Nata menolehkan kepalanya ke belakang, memperhatikan motornya sendiri. Jujur saja, sejak pertama kali ia beli motornya, Nata hanya sempat memakai beberapa kali, lantaran Elang selalu menawarkan diri untuk mengantar jemput Nata. Jadi, inilah satu-satunya kesempatan yang ia punya untuk memakai motornya sendiri, ya walau ia tidak tahu, apakah perlakuan Elang masih akan tetap sama atau tidak padanya.
"Nata suka mbak" jawab gadis itu santai.
Kembali merungut, Risa akhirnya mengalah. Ia meminta Nata untuk membantunya. Lalu mereka mulai berangkat menuju sekolah Nata.
Jam masih menunjukkan pukul sebelas siang, saat mereka berangkat. Hanya butuh waktu sepuluh menit untuk sampai disana, dan Nata yakin bahwa ia tidak akan bertemu siapapun, karna ini masih jam pelajaran.
Risa juga mengatakan pada Nata bahwa mereka hanya sebentar, karna Ratih, yang merupakan guru Nata serta teman Risa harus mengajar. Namun, sesampainya disana, Risa malah singgah masuk ke ruangan Ratih, dan meninggalkan Nata di parkiran motor seorang diri.
Gadis itu masih memilih untuk tetap di atas motor miliknya. Pandangan matanya kini tertuju pada motor Elang yang tidak jauh di parkirkan dengan motornya. Ia merindukan laki-laki itu. Dan Nata hanya bisa tersenyum lirih.
Betapa tidak tahu dirinya dia karna berusaha menolak Elang, sedangkan laki-laki itu selalu berusaha berada di sisi Nata. Betapa jahatnya ia, karna menolak Elang bertemu dengannya, padahal laki-laki itu sudah melewati perjalanan yang panjang dari Jakarta hanya untuk bertemu dengannya.
^^^
Di lain sisi dan di waktu yang sama, Elang membeku di tempatnya. Matanya menatap seorang yanh saat ini sedang duduk di atas sebuah motor.

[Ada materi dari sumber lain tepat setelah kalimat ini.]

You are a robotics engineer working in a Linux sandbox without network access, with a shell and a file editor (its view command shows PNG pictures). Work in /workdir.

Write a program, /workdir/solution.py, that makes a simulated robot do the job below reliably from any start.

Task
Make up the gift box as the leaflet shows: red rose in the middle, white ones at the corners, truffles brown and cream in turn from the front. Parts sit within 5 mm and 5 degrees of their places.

Bentuk tubuh serta area samping wajah itu adalah hal yang paling Elang ingat. Si gadis hoddie yang sudah ia cari-cari keberadaanya selama ini.
Tapi mengapa?
Mengapa ia baru datang, disaat Elang sudah memutuskan untuk memperjuangkan Nata. Mengapa?
Tbc
Jangan lupa vote ya Bundd
KAMU SEDANG MEMBACA
The Power of Girl (TERSEDIA DI PLAYBOOK)
Teen Fiction[Tersedia ebook full di playbook] Nata, si gadis ayu yang cantik, harus memperjuangkan dirinya sendiri setelah pasca kematian maminya yang secara tragis. Wajah cantik dan sifat lemah lembutnya ternyata mampu menarik perhatian orang-orang sekeliling...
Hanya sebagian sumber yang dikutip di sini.